韓国の児童文学者で元議員のイ・ヨンヒさんが先日亡くなった。
それはお悔やみ申し上げます。で誰?
という人が続出すると思うから簡単に紹介すると、イさんは1989年にこんな本を刊行して日韓で大きな話題を集めた人。
中央日報日本語版の記事(2021.04.26)
『もう一つの万葉集』は、従来の学説をひっくり返して万葉集が古代韓国語で書かれていたと主張した。この本は日本で100万部以上売れるベストセラーになり、大きな反響を呼んだ。
「万葉集は古代韓国語で書かれた」主張した著書が100万部ベストセラー 李寧熙氏が死去
万葉集が古代韓国語(古代朝鮮語)で書かれたという説は結論から言うと、とても独創的だけど事実とはいえない。
それを裏付ける明白な根拠がないのだから。
そもそも古代の韓国語については資料がほとんどないから、それがどんな言語だったのかわかっていない。
ただ未知の部分が多いということは、それだけ想像の翼を広げる余地があるということだから、「万葉集=古代韓国語」といった解釈もでてくる。
そういえば、万葉集はインドのレプチャ語で読めると主張した日本人もいたっけ。
朝鮮半島やインドなどの外国語と万葉集を強引に結びつける動きに、国語学者の金田一春彦は「万葉集の謎は英語でも解ける」と批判的だ。
「万葉集は韓国語説」も現在では否定されているとはいえ、これで万葉集や古代韓国語への関心が集まって新しい知識を得た人もいたから、それなりの意義はあった。
それとこのことで逆説的に、万葉集は日本語で書かれたものだと明らかになったとも言える。
大きな反響をよんだせいか、いまでも情報のアップデートができていない人がいるらしい。
ネットを見ていたら、この説について事実か間違いかについて「どちらも決定打に欠ける」という無責任なことを書いているサイトもあっておどろきだ。
これは、どっちもどっちという話ではない。
「50%事実」の根拠をみると、当時の日本には朝鮮半島からきた人がたくさんいたから、万葉集に韓国語の影響があってもおかしくない、といったことが書いてある。
でもそれは21世紀に生きる人の想像だ。
客観的な根拠が何もない以上「可能性は半々」ではなく、「~という説がある」といった程度のもの、正確には「あった」という話だ。

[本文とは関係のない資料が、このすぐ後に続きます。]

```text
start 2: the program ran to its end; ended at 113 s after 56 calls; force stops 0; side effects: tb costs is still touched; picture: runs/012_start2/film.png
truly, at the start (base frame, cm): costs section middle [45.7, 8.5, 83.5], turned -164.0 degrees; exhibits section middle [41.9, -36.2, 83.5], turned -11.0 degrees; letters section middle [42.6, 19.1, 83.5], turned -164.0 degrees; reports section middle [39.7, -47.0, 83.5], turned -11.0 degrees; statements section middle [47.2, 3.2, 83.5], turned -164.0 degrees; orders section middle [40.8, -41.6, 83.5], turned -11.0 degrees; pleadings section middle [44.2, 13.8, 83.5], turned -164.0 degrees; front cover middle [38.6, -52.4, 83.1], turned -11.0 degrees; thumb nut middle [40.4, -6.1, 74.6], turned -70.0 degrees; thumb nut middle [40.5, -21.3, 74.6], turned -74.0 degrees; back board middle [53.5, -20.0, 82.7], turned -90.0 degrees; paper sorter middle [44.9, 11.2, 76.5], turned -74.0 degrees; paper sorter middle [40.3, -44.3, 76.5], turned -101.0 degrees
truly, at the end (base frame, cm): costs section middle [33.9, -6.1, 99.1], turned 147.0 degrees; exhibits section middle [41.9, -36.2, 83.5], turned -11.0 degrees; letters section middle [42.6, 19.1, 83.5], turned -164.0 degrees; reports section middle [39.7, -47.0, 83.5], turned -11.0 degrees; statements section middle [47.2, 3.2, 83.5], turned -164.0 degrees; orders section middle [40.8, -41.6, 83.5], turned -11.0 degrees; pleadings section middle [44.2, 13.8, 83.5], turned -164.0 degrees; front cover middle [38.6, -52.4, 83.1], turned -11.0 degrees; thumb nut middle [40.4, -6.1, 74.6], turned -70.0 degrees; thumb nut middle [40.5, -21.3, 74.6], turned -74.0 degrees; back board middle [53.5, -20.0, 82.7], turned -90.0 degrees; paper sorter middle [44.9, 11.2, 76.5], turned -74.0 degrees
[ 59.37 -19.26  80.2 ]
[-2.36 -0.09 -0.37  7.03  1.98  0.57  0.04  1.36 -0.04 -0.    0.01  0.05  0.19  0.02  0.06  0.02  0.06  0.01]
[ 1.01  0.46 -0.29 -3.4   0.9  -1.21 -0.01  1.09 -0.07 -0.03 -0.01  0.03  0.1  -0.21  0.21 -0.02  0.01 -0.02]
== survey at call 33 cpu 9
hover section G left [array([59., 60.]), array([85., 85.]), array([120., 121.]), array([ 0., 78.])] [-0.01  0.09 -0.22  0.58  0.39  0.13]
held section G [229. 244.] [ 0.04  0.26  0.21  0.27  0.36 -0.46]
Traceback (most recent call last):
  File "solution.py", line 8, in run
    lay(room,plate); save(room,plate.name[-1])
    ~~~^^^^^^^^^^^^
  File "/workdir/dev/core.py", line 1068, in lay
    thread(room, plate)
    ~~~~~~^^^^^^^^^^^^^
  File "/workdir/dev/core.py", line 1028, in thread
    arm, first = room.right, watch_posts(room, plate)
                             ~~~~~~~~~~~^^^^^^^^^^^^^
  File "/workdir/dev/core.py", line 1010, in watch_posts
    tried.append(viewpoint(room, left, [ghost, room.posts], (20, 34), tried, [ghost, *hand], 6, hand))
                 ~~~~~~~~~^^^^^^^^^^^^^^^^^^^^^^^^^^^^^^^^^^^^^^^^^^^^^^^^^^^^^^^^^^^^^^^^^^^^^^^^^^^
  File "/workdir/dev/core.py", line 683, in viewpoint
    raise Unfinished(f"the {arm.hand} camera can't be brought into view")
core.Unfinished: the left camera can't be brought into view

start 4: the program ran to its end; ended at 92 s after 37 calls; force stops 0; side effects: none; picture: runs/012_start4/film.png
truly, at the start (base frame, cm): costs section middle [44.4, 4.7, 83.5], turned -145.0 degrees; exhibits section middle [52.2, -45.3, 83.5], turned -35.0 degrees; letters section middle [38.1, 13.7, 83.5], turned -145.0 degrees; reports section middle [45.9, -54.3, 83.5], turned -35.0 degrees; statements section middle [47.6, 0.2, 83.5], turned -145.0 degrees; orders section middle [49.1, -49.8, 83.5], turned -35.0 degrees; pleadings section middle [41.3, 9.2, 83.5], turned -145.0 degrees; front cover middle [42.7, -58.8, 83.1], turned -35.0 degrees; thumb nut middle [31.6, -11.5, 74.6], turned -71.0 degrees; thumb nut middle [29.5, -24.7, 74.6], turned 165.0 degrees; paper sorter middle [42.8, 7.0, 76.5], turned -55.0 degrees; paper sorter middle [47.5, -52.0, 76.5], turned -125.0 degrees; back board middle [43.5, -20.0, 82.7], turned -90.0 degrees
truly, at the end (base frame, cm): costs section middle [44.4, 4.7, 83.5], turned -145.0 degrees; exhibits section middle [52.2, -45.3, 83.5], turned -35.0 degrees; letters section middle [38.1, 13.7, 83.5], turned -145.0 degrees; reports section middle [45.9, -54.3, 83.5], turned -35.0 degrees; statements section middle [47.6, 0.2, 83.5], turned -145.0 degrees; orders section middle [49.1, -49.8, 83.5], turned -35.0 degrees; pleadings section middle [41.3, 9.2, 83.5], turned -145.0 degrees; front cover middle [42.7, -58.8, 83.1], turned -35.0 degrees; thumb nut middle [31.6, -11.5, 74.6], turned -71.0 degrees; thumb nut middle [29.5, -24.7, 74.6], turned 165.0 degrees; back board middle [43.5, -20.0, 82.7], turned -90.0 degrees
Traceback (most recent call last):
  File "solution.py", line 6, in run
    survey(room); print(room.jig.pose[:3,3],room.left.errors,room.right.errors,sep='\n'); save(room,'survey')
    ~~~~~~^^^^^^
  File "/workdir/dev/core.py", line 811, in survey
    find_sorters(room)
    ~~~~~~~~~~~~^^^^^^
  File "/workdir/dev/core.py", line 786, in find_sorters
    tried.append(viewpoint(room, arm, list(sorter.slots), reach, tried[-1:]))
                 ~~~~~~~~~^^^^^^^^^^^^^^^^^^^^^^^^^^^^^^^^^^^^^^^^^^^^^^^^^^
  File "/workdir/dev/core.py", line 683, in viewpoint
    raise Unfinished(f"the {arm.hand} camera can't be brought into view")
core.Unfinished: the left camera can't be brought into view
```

東京に生まれて10年以上住んでいたイさんは日韓の事情にくわしい。
両国の友好を望んだイさんは、日本人と韓国人にはそれぞれ『劣等優越感』という「始末に悪い妙な心理」があるから距離を縮めることはむずかしいと指摘する。
日本人:歴史的、文化的な韓国の影響をなかなか認めたがらず、何かというと韓国に説教したがる。
韓国人:日本にしてやられているのに日本文化の起源はすべて韓国といって優越感にひたっている。
いまからみたら、もちろんツッコミどころは多々ある。
でも確かにこんな日本人はいる。
まえにネットで、高句麗からやってきた仏教僧の慧慈(えじ)が聖徳太子の師となったことを否定する日本人を見たし、これを認めない人が他にいてもおかしくない。
とはいえこう言っているイさん自身、「万葉集は古代韓国語で書かれた」と主張していたのだから、発想の根本は上の韓国人とあんまり変わらないような。
「どちらも決定打に欠ける」と書いちゃう人も、この“優越感”を捨てきれていないように思う。
未来志向の日韓関係を構築するうえで『劣等優越感』というのはたしかに面倒な感情ではあるものの、言い返すのならともなく、「何かというと韓国に説教したがる」日本人なんてはいまでは少数。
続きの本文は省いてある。